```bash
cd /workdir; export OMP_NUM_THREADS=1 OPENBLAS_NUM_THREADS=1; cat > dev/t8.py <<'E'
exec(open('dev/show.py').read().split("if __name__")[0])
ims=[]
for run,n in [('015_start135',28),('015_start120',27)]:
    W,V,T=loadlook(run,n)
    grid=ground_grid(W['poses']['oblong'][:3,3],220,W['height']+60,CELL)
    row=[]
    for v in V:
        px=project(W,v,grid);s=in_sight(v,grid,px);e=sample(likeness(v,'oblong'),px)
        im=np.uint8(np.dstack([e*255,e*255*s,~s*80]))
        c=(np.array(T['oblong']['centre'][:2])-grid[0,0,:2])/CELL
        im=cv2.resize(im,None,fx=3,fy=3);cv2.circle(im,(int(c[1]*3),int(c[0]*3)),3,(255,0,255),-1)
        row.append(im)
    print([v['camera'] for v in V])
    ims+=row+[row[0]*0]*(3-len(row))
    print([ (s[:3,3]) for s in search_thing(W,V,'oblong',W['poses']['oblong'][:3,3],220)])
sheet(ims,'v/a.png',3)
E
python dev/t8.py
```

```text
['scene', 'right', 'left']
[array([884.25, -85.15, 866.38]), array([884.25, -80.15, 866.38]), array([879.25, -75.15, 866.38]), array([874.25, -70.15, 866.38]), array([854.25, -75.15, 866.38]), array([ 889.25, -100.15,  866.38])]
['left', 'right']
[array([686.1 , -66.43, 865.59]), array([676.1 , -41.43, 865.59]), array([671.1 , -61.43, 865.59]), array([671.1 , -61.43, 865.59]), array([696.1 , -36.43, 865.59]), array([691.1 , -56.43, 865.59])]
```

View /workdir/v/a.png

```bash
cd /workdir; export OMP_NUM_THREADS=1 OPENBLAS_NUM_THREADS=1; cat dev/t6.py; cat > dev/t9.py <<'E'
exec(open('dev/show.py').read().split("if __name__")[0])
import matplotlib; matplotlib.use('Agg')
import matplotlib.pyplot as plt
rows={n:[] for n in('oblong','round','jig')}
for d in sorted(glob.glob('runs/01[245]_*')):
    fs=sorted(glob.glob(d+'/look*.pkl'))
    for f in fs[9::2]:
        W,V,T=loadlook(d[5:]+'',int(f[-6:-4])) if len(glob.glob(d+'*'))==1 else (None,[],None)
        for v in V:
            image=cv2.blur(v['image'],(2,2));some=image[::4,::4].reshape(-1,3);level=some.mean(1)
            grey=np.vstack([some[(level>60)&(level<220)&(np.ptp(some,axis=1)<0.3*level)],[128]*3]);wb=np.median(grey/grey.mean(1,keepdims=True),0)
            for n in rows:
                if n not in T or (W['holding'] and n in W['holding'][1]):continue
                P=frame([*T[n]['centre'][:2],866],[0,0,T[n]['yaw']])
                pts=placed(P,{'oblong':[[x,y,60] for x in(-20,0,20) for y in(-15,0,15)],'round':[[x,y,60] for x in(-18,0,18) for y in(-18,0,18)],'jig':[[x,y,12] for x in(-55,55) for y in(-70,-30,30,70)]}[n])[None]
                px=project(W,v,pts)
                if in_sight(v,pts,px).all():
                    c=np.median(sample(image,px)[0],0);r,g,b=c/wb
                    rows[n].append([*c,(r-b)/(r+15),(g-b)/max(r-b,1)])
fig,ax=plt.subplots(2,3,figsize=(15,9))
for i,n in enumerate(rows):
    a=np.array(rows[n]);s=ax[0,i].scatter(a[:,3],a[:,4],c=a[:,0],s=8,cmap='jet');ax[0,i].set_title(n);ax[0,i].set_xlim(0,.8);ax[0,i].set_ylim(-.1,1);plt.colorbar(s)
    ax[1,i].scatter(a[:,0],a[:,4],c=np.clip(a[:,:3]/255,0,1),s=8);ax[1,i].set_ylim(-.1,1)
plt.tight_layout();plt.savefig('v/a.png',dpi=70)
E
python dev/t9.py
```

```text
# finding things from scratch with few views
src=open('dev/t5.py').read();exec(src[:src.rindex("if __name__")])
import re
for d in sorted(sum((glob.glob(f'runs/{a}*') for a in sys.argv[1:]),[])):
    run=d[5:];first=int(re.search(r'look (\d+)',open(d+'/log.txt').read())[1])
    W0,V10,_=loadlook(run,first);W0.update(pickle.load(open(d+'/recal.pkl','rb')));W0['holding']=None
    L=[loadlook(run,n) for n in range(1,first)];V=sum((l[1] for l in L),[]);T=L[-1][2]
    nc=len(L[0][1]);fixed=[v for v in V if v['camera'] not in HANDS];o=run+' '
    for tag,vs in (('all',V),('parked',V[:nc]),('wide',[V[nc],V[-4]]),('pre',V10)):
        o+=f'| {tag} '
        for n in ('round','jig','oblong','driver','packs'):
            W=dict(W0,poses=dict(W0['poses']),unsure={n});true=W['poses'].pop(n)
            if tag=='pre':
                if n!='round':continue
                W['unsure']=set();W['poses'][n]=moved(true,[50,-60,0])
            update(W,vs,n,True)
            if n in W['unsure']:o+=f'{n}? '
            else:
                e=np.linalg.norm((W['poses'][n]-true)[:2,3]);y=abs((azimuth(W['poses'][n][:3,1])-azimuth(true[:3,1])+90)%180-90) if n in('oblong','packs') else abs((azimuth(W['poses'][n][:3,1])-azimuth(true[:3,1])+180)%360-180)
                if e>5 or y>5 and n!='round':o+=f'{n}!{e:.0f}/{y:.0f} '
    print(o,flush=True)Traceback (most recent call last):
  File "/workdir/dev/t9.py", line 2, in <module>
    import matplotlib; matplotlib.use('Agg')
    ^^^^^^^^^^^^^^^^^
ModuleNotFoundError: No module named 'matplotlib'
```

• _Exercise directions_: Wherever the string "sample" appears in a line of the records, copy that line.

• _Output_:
        px=project(W,v,grid);s=in_sight(v,grid,px);e=sample(likeness(v,'oblong'),px)
                    c=np.median(sample(image,px)[0],0);r,g,b=c/wb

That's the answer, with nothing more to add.